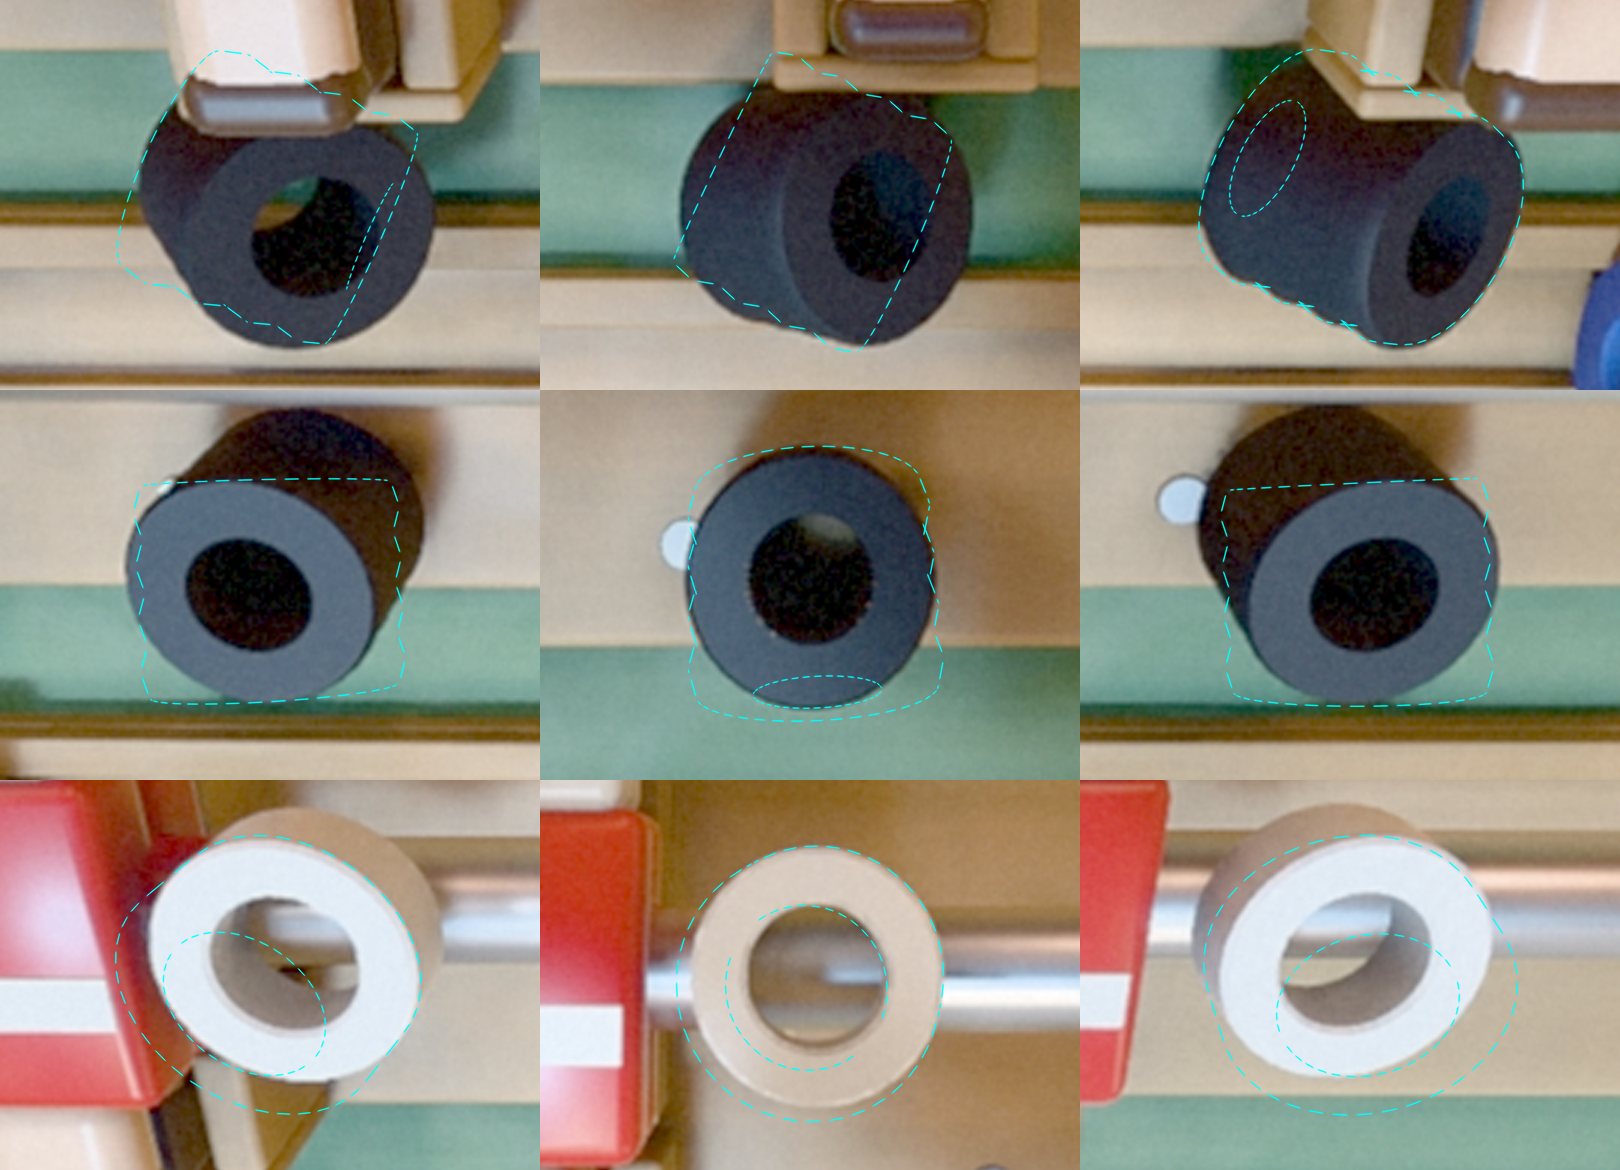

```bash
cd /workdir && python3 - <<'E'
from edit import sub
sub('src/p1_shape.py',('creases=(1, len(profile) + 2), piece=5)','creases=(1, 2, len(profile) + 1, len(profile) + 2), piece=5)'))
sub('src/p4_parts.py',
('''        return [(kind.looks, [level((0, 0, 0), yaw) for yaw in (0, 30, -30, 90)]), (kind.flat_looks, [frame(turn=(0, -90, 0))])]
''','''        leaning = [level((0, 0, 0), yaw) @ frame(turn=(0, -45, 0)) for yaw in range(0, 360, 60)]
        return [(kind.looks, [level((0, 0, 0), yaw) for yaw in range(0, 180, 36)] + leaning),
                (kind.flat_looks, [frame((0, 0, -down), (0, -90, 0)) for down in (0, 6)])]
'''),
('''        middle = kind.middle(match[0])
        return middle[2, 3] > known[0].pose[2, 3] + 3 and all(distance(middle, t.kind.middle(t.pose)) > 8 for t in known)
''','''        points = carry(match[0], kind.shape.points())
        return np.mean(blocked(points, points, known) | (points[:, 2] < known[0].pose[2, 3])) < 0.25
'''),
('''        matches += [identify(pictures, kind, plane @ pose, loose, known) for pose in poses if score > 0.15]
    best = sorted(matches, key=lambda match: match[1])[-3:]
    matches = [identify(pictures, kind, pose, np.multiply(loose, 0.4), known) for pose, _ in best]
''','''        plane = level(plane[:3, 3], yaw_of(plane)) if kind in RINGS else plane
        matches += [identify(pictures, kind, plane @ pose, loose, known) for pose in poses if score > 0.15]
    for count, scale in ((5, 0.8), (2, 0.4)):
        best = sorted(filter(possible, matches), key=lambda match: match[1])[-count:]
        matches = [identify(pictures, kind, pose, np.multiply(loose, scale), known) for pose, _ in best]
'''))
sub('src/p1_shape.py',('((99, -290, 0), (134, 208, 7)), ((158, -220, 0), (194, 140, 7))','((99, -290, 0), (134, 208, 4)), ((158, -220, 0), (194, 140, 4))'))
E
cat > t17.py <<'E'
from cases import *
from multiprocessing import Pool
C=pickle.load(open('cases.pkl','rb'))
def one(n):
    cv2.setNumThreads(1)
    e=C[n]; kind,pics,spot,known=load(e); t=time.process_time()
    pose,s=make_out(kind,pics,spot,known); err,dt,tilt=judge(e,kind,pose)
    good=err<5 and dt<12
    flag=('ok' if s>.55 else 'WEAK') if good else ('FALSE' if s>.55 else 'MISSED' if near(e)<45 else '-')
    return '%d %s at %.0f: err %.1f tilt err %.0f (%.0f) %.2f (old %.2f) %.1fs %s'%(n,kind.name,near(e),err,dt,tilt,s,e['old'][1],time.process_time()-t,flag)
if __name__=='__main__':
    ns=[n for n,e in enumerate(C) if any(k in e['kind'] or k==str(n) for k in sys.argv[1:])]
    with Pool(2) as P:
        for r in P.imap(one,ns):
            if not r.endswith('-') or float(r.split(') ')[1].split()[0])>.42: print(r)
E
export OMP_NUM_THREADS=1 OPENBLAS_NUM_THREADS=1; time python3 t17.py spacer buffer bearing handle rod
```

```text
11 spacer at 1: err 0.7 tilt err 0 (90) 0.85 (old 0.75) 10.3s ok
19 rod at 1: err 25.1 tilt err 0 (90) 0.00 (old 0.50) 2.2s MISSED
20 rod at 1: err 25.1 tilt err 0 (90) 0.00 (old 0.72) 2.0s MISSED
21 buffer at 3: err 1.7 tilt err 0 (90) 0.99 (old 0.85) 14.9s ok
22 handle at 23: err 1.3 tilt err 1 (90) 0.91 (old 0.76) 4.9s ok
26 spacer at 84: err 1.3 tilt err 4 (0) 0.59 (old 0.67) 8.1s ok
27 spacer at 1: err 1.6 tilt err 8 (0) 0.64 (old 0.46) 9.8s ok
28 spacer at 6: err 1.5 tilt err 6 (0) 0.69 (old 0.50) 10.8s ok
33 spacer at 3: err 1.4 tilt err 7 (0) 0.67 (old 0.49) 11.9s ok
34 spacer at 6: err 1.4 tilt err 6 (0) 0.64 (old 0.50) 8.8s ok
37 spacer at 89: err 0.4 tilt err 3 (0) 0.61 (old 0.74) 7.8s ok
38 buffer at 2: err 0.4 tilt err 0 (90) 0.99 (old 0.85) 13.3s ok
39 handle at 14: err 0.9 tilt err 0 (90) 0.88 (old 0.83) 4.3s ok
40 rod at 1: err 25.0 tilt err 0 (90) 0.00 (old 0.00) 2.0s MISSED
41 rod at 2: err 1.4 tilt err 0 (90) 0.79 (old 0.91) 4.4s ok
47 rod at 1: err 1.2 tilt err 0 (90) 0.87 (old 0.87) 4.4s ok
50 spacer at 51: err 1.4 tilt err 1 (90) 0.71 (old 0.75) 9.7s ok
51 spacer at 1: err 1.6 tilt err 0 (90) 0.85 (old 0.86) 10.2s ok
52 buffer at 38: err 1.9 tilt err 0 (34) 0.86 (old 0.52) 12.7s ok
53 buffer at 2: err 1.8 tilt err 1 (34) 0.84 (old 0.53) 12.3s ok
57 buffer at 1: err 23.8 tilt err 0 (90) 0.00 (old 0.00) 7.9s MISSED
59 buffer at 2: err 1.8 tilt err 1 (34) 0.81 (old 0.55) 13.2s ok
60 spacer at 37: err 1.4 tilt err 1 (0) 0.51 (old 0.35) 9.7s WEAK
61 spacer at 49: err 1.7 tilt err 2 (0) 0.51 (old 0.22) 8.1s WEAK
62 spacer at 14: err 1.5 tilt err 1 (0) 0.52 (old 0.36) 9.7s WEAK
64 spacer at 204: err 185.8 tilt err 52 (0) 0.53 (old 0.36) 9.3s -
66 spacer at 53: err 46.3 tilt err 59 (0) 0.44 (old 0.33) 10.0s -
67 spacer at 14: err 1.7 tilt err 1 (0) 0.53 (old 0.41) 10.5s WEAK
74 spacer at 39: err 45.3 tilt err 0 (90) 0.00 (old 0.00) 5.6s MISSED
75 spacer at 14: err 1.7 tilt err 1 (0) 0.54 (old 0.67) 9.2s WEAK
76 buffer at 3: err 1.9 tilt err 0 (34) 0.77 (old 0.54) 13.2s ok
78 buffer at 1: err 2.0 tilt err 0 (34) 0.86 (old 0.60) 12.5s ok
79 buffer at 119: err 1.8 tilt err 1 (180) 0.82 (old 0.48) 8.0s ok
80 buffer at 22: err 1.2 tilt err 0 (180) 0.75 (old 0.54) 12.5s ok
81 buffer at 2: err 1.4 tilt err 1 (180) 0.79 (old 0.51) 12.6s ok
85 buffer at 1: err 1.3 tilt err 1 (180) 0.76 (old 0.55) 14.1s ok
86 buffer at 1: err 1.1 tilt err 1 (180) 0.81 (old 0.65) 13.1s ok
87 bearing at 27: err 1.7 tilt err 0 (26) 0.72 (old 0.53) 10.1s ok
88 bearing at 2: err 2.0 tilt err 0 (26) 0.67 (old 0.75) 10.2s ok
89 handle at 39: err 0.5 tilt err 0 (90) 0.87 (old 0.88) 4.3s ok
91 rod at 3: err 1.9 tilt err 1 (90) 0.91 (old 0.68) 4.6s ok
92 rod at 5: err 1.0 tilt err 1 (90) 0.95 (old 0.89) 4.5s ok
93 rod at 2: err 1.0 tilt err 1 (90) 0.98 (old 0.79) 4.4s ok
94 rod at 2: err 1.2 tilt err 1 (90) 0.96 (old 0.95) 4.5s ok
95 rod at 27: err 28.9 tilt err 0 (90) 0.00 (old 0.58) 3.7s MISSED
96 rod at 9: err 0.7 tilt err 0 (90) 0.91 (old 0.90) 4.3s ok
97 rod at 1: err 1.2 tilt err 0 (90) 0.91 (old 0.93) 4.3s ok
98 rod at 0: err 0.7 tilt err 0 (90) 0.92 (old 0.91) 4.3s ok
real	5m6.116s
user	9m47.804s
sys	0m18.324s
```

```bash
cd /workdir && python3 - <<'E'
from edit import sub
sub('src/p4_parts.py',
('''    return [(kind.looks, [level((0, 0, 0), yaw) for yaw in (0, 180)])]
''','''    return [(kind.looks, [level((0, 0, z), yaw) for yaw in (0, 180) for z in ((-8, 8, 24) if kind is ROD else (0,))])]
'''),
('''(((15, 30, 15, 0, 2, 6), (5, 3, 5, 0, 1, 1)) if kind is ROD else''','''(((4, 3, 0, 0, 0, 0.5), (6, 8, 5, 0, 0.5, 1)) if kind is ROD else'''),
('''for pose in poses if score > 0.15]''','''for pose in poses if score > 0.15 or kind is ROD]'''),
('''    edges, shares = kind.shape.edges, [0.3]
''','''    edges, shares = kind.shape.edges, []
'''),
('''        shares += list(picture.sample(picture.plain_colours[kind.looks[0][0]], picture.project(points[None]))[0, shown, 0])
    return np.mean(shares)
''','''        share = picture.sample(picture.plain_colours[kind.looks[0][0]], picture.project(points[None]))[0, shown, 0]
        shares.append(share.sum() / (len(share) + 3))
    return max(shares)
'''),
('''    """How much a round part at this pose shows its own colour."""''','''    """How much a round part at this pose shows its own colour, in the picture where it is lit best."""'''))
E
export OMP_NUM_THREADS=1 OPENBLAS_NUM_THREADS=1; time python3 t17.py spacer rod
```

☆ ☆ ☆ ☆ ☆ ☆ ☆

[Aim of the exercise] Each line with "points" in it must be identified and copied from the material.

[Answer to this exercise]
''','''        points = carry(match[0], kind.shape.points())
        return np.mean(blocked(points, points, known) | (points[:, 2] < known[0].pose[2, 3])) < 0.25
('''        shares += list(picture.sample(picture.plain_colours[kind.looks[0][0]], picture.project(points[None]))[0, shown, 0])
''','''        share = picture.sample(picture.plain_colours[kind.looks[0][0]], picture.project(points[None]))[0, shown, 0]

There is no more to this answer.